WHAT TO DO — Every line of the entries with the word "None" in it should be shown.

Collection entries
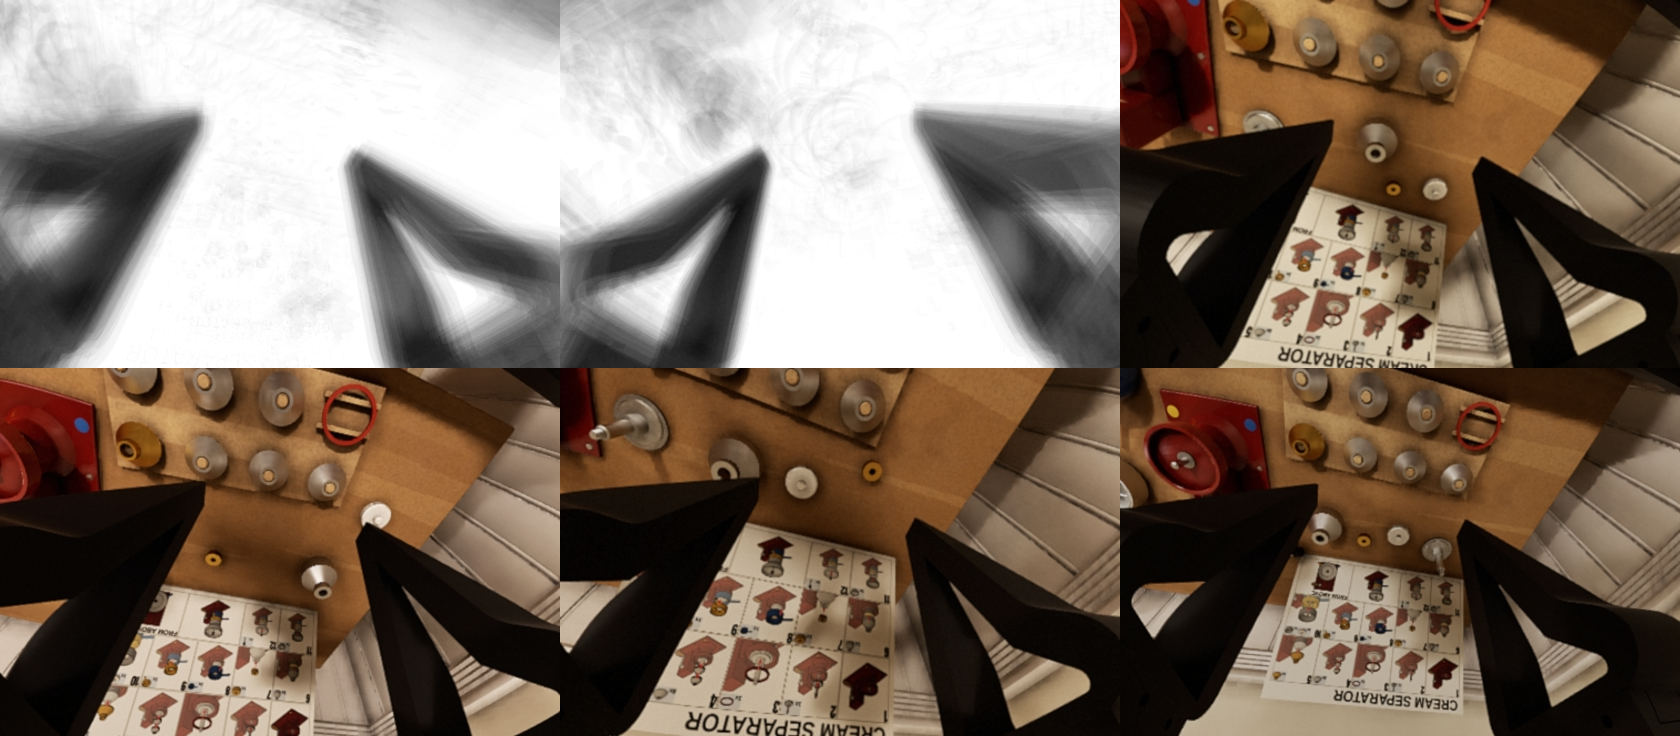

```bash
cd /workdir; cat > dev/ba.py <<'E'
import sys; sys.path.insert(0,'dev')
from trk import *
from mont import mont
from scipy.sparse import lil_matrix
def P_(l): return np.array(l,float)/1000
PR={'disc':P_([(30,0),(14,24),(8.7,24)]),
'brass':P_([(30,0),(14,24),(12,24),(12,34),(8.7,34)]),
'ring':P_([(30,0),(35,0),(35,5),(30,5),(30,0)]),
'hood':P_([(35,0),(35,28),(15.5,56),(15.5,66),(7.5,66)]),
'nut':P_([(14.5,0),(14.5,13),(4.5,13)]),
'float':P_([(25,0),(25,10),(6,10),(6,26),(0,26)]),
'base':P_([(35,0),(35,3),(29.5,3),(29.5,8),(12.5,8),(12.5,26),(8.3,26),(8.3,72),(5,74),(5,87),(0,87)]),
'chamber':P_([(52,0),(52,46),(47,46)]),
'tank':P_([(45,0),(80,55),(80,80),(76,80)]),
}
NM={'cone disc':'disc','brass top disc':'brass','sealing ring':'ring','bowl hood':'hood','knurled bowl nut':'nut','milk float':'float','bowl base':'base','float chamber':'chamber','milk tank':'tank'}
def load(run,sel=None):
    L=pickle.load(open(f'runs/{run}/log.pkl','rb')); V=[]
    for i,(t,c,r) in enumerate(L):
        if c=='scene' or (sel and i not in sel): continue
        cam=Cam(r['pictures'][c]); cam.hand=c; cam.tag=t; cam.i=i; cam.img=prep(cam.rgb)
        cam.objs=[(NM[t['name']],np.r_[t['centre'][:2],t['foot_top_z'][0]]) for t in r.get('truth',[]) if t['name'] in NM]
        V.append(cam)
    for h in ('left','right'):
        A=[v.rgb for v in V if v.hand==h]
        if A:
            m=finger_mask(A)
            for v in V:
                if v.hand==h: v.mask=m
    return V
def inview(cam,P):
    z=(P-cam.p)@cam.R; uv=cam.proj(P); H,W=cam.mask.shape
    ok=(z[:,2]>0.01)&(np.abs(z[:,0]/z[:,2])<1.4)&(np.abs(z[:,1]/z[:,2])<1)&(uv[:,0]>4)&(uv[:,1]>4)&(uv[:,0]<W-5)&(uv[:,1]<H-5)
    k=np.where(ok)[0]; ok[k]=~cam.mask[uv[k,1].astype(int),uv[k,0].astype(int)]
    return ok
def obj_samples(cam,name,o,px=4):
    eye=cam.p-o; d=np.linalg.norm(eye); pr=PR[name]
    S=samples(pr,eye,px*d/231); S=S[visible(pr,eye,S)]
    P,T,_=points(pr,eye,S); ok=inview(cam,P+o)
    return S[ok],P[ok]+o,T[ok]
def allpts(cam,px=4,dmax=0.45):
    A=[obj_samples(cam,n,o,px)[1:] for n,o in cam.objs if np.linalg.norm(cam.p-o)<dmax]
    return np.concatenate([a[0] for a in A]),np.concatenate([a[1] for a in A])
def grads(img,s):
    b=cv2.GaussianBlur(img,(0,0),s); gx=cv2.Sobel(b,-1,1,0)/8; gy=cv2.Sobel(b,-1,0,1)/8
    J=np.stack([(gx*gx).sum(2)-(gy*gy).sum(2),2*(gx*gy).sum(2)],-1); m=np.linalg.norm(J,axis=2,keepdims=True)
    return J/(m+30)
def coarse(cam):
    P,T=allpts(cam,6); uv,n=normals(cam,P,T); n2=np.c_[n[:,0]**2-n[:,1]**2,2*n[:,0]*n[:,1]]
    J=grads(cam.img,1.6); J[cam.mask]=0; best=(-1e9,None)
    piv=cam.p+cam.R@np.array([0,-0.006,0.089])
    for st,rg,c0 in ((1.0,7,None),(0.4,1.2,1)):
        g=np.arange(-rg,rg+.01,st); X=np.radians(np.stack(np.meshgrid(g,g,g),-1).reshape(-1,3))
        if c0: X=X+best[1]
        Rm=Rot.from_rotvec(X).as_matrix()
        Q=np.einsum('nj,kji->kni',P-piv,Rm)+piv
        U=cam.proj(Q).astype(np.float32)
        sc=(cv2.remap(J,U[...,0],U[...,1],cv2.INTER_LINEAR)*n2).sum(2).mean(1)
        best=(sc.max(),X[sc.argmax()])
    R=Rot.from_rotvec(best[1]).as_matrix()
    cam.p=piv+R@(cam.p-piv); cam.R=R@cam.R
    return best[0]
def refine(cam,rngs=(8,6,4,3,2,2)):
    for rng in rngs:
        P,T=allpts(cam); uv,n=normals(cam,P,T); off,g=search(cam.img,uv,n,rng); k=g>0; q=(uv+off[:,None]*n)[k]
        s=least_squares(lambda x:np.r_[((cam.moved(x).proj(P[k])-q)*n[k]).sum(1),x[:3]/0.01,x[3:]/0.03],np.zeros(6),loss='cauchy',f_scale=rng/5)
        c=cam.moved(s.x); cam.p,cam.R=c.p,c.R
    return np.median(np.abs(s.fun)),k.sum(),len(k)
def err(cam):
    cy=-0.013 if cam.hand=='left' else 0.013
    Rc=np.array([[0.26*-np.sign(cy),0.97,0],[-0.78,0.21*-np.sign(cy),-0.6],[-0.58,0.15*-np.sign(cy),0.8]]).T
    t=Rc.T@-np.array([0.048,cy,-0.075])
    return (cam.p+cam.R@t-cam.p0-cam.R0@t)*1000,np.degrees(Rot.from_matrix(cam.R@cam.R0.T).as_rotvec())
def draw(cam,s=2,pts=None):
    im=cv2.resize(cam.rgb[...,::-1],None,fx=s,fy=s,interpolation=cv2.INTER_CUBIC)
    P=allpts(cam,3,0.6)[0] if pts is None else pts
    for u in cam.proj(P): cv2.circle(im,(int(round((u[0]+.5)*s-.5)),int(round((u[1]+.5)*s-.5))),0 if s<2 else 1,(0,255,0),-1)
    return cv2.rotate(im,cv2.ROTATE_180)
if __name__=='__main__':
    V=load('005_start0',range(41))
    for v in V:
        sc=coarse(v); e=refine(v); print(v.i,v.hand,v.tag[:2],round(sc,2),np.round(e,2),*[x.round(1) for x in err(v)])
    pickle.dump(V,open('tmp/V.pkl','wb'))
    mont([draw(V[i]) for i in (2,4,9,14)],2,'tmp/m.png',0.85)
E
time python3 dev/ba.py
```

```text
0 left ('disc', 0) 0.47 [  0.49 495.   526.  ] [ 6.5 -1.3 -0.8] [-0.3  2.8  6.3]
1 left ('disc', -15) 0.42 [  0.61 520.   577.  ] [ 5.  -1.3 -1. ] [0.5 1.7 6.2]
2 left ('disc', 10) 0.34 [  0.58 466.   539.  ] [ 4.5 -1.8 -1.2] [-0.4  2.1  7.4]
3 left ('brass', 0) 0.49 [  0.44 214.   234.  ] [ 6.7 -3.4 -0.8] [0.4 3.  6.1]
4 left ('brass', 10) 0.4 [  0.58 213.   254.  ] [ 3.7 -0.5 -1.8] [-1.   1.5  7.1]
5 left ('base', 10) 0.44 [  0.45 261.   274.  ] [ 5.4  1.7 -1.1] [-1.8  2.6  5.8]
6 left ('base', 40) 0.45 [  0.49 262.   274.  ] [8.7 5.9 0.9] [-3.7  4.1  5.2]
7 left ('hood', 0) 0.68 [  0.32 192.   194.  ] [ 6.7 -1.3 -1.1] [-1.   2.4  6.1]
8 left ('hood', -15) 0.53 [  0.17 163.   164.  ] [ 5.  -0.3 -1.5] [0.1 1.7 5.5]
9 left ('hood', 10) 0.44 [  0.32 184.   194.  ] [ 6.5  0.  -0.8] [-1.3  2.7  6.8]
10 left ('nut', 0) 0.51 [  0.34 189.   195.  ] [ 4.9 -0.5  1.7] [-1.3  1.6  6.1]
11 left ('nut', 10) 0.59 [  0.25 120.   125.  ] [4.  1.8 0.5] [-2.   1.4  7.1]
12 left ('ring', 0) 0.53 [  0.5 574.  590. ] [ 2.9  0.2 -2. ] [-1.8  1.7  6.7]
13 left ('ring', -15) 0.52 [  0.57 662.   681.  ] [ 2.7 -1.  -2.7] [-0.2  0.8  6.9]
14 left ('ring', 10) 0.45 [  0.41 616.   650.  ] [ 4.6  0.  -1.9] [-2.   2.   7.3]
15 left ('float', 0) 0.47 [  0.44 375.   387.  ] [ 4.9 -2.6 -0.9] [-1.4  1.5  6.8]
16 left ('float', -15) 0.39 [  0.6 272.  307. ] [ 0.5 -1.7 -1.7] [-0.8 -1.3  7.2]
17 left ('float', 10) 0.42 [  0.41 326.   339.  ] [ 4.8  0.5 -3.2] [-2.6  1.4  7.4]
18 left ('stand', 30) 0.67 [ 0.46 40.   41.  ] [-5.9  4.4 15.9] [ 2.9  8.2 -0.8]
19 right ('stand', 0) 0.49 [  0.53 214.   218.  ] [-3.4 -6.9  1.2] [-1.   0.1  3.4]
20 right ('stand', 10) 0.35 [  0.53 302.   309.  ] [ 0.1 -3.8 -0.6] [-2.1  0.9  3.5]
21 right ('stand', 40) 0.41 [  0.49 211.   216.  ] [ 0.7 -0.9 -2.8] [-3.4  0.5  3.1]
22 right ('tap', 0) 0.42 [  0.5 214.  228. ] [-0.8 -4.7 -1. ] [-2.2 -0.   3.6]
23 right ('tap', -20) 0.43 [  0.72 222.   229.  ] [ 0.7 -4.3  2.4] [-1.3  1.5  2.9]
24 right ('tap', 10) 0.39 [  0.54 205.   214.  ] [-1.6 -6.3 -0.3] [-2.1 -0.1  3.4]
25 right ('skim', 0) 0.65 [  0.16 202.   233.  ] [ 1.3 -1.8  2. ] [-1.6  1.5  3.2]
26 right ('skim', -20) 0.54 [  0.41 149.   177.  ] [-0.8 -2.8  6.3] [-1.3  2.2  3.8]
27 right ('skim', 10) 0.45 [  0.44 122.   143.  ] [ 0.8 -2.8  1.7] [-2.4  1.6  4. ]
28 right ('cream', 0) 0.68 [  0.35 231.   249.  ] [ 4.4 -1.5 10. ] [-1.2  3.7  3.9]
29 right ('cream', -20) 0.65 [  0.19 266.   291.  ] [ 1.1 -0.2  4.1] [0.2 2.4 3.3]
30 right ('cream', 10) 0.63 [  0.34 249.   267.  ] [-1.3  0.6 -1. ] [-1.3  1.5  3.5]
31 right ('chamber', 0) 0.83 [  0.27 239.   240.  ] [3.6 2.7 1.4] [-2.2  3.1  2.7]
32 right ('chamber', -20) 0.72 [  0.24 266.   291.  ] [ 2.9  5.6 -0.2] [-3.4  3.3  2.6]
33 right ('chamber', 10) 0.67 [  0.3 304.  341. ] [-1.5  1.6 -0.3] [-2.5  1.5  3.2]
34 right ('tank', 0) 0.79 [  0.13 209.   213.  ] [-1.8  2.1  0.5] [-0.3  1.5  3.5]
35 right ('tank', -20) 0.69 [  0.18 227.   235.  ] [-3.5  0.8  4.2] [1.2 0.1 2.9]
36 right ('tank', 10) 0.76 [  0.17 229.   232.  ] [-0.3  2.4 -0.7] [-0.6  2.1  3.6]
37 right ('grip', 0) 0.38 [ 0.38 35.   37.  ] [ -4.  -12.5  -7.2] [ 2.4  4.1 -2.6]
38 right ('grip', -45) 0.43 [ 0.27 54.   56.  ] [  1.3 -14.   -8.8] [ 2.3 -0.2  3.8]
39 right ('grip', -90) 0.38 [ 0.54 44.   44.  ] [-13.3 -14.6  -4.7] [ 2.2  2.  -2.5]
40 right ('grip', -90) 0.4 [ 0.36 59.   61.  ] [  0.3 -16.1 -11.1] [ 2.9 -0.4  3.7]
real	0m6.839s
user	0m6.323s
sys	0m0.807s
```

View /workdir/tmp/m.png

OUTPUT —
def load(run,sel=None):
    J=grads(cam.img,1.6); J[cam.mask]=0; best=(-1e9,None)
    for st,rg,c0 in ((1.0,7,None),(0.4,1.2,1)):
        P,T=allpts(cam); uv,n=normals(cam,P,T); off,g=search(cam.img,uv,n,rng); k=g>0; q=(uv+off[:,None]*n)[k]
def draw(cam,s=2,pts=None):
    im=cv2.resize(cam.rgb[...,::-1],None,fx=s,fy=s,interpolation=cv2.INTER_CUBIC)
    P=allpts(cam,3,0.6)[0] if pts is None else pts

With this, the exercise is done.